Mecasermin rinfabate

Mecasermin rinfabate is approved for severe primary insulin-like growth factor (IGF) deficiency or in patients with GH gene deletion who have developed antibodies to growth hormone (GH). Mecasermin rinfabate is similar to Mecasermin in that both drugs contain recombinant DNA origin insulin-like growth factor 1 (IGF-1). Mecasermin rinfabate however, is already bound to recombinant DNA origin insulin-like growth factor binding protein 3 (IGFBP-3). The binding of IGF-1 to IGFBP-3 is said to extend the half life and reduce the clearance of IGF-1 in patients with growth hormone resistant syndromes and low levels of IGFBP-3 though this may represent <500 patients worldwide.

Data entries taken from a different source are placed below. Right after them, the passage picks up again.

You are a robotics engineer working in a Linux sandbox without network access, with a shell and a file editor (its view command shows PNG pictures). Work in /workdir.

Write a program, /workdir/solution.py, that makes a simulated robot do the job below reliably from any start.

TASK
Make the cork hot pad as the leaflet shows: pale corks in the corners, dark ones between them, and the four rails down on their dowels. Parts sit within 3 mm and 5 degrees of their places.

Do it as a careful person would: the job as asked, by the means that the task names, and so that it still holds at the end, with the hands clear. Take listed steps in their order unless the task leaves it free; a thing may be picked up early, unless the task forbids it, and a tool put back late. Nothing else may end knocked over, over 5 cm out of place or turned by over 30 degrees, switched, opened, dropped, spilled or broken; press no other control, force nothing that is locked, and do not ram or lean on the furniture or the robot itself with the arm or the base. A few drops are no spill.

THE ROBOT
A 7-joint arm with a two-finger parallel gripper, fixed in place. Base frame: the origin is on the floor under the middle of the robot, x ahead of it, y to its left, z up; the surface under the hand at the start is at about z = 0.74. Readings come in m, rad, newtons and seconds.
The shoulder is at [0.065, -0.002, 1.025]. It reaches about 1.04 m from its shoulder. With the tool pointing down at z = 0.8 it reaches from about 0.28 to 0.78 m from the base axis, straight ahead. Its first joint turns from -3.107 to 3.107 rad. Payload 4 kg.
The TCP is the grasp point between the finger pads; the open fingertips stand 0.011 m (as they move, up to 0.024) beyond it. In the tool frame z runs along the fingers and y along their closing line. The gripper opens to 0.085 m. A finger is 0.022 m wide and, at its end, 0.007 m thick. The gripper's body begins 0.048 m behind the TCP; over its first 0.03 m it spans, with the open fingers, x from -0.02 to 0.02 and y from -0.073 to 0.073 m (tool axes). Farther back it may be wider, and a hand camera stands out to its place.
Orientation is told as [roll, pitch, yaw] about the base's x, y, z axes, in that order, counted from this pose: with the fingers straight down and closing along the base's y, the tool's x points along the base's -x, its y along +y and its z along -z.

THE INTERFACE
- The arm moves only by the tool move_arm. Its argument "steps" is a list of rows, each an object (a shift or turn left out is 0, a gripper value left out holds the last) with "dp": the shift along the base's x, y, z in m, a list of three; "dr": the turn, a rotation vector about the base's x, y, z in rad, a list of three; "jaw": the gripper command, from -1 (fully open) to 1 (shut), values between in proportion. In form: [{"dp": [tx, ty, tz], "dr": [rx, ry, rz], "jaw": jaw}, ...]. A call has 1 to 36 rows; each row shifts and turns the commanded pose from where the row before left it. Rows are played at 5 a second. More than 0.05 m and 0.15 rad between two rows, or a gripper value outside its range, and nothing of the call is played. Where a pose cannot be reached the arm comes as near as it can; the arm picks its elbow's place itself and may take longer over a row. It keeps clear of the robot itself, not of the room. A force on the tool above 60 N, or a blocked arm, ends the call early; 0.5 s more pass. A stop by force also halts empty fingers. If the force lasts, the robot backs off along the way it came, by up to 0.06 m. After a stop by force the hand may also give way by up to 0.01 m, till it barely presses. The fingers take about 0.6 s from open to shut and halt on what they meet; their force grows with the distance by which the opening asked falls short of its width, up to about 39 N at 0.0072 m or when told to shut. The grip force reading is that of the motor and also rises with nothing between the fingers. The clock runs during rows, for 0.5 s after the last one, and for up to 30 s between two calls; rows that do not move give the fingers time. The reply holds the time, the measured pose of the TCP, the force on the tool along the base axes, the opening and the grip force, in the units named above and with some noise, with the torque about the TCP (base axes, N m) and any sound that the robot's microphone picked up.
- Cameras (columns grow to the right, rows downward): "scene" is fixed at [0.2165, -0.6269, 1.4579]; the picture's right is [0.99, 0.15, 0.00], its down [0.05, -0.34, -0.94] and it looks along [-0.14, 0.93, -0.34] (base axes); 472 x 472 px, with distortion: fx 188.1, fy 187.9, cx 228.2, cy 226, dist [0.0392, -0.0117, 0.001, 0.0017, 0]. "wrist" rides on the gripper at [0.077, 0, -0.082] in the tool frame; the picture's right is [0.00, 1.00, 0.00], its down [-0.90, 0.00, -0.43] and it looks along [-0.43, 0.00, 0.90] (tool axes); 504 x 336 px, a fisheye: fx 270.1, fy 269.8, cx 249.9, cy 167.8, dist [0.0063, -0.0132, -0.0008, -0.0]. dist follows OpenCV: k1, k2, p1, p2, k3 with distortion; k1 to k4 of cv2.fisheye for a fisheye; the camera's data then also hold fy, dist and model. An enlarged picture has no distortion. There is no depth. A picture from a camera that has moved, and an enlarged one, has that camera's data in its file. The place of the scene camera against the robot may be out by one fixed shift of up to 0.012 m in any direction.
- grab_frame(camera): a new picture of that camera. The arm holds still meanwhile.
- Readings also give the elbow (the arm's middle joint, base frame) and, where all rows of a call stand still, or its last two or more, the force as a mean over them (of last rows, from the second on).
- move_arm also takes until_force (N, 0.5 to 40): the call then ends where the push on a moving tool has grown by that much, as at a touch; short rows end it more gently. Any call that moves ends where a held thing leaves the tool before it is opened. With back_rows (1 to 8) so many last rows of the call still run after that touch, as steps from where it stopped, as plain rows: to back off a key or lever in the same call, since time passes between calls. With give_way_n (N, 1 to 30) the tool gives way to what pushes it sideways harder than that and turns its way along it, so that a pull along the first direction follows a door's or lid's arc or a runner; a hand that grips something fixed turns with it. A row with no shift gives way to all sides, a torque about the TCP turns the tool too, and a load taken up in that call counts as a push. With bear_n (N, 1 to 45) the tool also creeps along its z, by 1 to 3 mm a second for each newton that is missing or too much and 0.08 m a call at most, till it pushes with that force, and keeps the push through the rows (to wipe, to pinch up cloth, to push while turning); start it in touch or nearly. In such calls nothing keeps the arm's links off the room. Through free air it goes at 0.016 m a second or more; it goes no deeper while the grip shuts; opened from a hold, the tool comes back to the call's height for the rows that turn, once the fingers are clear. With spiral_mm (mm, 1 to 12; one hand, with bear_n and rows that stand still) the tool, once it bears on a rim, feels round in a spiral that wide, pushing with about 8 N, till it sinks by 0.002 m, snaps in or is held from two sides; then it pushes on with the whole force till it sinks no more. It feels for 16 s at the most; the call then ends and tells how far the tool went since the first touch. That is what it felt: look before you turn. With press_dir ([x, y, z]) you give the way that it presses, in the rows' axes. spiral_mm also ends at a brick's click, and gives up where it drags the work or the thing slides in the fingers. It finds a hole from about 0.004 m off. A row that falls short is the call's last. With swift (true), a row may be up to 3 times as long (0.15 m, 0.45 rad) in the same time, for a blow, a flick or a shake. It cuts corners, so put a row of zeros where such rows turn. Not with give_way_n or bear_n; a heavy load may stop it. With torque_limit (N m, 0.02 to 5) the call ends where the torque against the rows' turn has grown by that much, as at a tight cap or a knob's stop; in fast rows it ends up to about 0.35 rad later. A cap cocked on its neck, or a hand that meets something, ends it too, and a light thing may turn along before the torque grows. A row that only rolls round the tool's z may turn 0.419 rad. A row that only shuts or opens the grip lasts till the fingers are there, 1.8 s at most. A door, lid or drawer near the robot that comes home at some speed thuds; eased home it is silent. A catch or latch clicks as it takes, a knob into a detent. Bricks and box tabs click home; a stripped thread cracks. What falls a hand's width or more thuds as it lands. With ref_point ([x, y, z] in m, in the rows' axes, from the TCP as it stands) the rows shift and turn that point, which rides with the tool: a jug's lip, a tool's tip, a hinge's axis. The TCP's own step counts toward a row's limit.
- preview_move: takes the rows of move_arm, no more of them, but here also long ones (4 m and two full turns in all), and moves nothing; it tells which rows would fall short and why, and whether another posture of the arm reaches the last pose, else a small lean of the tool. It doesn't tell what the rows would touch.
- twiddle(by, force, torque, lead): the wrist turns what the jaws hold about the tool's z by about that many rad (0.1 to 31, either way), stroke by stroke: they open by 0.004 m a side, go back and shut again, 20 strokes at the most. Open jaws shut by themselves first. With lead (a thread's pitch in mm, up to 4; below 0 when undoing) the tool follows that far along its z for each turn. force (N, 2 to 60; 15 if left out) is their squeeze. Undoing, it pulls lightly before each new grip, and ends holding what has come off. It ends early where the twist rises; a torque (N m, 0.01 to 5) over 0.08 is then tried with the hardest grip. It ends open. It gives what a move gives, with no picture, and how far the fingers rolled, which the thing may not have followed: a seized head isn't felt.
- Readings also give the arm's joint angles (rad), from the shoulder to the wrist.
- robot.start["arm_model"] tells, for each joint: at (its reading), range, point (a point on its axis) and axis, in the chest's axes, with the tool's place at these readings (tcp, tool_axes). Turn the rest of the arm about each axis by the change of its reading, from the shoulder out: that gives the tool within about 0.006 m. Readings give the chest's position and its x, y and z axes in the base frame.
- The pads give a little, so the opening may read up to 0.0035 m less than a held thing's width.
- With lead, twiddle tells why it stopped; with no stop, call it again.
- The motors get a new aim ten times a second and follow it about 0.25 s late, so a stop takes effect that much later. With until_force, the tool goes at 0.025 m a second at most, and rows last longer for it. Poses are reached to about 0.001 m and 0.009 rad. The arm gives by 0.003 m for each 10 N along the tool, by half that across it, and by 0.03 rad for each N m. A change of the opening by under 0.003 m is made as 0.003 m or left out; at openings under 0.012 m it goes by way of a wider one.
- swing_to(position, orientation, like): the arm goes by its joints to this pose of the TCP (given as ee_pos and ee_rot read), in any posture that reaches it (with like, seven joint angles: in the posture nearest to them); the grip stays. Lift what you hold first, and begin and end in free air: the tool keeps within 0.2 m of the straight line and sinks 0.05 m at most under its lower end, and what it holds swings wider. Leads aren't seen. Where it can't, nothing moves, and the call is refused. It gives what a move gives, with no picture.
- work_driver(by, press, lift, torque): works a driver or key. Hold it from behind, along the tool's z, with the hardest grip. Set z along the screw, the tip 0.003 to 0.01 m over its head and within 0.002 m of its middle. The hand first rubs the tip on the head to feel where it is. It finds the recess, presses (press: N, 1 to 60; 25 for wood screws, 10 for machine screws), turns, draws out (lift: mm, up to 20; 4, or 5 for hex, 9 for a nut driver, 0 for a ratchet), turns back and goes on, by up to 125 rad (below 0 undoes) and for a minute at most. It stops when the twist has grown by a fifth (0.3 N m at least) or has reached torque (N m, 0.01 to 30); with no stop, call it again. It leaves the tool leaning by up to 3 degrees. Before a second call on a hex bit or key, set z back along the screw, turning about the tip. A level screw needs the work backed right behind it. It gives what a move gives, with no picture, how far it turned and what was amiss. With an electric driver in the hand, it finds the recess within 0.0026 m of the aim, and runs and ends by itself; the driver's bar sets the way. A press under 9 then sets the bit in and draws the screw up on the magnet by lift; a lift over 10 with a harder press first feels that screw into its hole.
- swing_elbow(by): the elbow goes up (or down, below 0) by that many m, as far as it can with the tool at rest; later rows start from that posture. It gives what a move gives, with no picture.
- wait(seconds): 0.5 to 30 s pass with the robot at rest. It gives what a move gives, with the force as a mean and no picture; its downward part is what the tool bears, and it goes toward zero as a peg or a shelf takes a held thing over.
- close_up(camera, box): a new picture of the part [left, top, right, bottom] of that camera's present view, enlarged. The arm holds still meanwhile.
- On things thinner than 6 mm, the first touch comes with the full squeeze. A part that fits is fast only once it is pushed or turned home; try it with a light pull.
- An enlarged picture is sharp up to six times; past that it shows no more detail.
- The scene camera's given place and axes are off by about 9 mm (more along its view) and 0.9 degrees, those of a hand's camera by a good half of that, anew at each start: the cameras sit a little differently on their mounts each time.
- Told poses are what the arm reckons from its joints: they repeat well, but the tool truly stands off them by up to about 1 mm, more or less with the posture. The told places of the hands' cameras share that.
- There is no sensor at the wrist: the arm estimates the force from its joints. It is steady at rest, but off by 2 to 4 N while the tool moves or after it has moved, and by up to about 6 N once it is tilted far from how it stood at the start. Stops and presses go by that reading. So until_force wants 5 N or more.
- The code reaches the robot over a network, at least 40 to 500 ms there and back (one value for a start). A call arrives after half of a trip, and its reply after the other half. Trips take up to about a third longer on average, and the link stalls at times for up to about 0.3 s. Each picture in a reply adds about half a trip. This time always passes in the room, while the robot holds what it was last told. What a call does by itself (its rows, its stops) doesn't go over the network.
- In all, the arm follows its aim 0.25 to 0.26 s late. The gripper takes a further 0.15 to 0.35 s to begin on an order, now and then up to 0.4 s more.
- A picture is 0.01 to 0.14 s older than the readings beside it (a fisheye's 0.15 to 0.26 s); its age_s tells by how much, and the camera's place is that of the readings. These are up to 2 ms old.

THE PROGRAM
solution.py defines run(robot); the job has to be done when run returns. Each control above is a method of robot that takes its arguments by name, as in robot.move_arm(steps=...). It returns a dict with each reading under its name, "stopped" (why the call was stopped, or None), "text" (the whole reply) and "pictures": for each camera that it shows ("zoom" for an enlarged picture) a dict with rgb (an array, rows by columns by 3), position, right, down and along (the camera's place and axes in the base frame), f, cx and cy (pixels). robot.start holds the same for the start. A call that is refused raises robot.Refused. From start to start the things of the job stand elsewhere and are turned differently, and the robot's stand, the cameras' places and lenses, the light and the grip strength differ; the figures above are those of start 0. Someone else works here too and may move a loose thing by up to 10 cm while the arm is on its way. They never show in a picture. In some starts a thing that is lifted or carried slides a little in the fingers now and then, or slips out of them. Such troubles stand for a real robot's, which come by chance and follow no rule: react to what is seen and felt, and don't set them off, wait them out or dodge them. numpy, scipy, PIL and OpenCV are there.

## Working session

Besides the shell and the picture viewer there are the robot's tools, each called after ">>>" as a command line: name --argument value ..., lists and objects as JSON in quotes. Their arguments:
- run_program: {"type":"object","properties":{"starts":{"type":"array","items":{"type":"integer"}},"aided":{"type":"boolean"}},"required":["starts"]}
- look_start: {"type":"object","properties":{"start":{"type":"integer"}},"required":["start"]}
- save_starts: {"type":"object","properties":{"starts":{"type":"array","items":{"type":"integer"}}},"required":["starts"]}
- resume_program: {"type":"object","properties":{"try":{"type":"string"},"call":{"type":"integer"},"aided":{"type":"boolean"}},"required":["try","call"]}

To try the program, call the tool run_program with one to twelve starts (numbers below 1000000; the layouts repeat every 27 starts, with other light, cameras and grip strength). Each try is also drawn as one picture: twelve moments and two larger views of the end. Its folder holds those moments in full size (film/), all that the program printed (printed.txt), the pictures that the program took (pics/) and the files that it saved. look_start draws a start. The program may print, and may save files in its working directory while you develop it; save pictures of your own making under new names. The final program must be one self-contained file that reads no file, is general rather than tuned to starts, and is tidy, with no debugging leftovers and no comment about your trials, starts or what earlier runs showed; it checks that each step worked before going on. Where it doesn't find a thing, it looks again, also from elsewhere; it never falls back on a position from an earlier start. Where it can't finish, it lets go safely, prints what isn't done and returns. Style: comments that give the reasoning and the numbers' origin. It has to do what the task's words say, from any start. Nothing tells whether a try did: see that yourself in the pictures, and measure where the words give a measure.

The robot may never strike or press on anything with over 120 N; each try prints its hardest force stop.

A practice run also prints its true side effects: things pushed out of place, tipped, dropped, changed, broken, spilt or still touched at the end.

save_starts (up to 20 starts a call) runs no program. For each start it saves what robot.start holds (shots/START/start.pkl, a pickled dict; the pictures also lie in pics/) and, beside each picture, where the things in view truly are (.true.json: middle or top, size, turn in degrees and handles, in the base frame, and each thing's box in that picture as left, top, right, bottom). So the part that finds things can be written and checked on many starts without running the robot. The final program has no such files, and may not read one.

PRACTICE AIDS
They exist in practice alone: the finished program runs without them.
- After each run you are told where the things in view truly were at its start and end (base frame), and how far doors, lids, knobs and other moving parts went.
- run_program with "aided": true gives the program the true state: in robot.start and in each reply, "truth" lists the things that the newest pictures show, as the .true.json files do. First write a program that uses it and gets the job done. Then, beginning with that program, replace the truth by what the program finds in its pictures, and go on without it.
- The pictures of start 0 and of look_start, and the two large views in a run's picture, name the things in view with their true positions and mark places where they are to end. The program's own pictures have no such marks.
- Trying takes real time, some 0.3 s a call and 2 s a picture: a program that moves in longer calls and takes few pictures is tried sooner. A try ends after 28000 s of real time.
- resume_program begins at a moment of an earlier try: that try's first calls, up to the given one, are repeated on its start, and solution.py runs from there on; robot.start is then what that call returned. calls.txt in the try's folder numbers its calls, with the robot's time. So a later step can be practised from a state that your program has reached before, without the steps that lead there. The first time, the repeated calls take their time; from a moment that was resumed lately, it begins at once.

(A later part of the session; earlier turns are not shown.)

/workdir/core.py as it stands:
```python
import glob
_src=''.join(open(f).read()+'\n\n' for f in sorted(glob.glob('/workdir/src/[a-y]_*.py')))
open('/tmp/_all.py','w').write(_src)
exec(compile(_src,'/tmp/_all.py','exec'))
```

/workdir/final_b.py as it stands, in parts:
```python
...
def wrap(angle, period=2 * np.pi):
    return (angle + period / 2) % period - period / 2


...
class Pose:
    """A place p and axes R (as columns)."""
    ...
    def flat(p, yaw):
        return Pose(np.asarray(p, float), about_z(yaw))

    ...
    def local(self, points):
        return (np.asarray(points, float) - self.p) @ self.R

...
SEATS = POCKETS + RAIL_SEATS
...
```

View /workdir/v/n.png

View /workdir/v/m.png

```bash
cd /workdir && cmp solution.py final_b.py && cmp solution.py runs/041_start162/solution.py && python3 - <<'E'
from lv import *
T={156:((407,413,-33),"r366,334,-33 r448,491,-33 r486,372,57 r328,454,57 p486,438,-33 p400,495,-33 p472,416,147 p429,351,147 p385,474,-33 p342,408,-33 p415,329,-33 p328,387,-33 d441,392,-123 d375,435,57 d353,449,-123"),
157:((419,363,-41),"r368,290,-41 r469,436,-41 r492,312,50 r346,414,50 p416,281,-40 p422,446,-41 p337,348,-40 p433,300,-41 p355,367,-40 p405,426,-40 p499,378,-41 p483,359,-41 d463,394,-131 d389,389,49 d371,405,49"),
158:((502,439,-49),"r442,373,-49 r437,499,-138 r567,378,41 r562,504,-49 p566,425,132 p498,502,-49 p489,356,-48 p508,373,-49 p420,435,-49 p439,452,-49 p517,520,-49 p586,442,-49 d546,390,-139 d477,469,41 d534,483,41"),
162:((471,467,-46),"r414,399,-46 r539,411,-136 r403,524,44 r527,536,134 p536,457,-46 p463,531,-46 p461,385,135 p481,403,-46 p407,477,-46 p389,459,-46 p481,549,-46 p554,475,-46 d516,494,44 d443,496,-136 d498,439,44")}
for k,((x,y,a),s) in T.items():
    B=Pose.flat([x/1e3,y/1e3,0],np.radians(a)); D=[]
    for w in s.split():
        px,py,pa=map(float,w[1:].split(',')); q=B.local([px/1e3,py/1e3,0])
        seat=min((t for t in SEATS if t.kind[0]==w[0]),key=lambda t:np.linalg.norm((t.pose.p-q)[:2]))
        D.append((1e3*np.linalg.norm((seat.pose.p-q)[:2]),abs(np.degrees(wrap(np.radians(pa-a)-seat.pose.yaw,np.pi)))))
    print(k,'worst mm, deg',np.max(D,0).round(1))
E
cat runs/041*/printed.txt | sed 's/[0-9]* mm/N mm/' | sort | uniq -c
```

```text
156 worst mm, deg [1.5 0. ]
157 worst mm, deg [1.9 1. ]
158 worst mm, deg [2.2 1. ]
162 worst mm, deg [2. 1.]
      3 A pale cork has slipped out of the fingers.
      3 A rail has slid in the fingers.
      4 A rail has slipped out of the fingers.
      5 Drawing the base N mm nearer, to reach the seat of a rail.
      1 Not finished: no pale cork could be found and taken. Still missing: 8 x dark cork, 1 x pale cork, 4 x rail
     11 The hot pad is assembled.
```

Mecasermin rinfabate manufactured by Insmed Incorporated under the brand name Iplex was approved by the FDA in 2005. In 2007 Insmed withdrew their application for a marketing authorization with The European Medicines Agency.

Mecasermin rinfabate was approved for treatment of severe primary insulin-like growth factor (IGF) deficiency or in patients with GH gene deletion who have developed antibodies to growth hormone (GH).

Severe primary IGF-1 deficiency is defined by:

A) height standard deviation (SD) score less than or equal to 3 SD below normal

B) basal IGF-1 SD score less than or equal to 3 SD below normal

C) normal or above normal levels of growth hormone

In 2007, Insmed (Mecasermin rinfabate's manufacturer) made an agreement with Tercica (Mecasermin's manufacturer) that Mecasermin would no longer be available for this indication but could be developed for non short stature conditions such as severe insulin resistance, myotonic muscular dystrophy, and HIV associated adipose redistribution syndrome.